Despite a recent setback, Boyan Slat, founder of The Ocean Cleanup, is determined to tackle the Great Pacific Garbage Patch.
By the time he was two years old, Boyan Slat had already designed and built a chair. Treehouses and ziplines swiftly followed. By age eight, he had moved on to rockets and computers. His parents, an artist and an expat relocation consultant, were baffled but delighted at their son’s prodigious engineering instinct and allowed him full reign of the living room for increasingly convoluted projects.
“Is it a gift? It feels quite innate. I’ve always been passionate about technology,” he explains over the phone from his birth town of Delft in The Netherlands. He has lived there his whole 24 years since. “Maybe that’s a bit boring?” he asks, as though seeking reassurance. I say that his life is anything but boring.
Slat was 16 when he was snorkelling on holiday in Greece and discovered more plastic in the sea than fish. In typical fashion, he didn’t get upset or angry. He decided to fix it.
“I’m a rationalist: the way I make my decisions are based on simple cost-benefit analyses rather than emotion,” he explains. “And this presented itself as an interesting engineering challenge.” What started as part of a high-school project focused on cleaning ocean plastic progressed into an idea he shared on TedX, to use the power of ocean currents with nets to clean to ocean. The talk went viral, he quit university, and in 2013 he launched non-profit The Ocean Cleanup.

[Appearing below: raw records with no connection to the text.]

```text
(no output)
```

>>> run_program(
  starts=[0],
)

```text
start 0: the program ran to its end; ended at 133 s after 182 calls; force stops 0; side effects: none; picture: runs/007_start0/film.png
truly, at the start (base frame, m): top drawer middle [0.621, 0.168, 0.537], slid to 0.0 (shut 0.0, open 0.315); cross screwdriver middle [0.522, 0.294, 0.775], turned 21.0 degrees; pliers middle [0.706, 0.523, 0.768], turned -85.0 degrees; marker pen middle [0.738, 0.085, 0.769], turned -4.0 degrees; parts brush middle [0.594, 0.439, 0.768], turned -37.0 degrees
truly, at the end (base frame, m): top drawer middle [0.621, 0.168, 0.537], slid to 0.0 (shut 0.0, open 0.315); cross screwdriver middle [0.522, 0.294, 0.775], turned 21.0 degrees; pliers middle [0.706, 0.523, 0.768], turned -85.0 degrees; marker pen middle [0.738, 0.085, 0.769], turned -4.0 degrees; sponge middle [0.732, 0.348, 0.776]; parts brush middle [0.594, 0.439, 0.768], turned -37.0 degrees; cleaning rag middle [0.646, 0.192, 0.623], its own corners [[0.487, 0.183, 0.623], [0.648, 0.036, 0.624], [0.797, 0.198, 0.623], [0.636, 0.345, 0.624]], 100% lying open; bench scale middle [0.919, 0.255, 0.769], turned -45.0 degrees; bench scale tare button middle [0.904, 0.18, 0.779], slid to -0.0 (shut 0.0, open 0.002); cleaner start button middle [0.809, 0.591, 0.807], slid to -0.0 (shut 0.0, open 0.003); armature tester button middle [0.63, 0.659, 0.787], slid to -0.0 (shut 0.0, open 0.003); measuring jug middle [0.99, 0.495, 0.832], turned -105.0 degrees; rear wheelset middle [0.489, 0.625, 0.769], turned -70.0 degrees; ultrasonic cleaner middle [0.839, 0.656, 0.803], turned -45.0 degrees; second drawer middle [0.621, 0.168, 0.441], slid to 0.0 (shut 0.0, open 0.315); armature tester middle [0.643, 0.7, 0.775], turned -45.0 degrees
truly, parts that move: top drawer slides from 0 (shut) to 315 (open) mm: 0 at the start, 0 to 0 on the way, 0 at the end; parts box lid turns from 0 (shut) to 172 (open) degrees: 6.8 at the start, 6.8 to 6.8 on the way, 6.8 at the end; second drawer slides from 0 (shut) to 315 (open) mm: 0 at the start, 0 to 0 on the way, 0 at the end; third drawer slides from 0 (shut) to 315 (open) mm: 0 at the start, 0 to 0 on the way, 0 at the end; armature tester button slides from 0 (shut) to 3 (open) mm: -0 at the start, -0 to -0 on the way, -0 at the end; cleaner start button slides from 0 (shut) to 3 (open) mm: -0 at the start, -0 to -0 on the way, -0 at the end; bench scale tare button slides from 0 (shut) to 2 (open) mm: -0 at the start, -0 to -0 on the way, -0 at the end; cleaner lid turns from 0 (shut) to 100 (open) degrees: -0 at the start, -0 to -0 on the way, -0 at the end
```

Six years later and the plan has begun to unfold. Last September Slat and his team deployed System 001 (nicknamed ‘Wilson’) into the Great Pacific Garbage Patch, launching it from San Francisco. Essentially a 600 x 3m floating net to capture and contain debris, the entire system is powered without external energy. The idea is that once it collected enough debris — Slat says around 15 tonnes — it will be hauled back to land. From there, the plastic will be sorted and shipped to Europe to be recycled into consumer products.
“Using the rubbish, we want to make high-quality durable products through which we can create a revenue stream,” he explains. “There is so much you could do with it, even though it’s very degraded.”
Slat is tight-lipped on what products exactly will be created from the debris, but he hopes that it will ultimately fund the next stage of The Ocean Cleanup: another 59 of these systems, priced around €5 million each. These will be needed to achieve his aim of eliminating at least 50 percent of the Great Pacific Garbage Patch: a pile of floating debris estimated to stretch 1.6 million square kilometres between Hawaii and California, within the next five years. His ultimate goal is to cut marine plastic by 90 percent by 2040.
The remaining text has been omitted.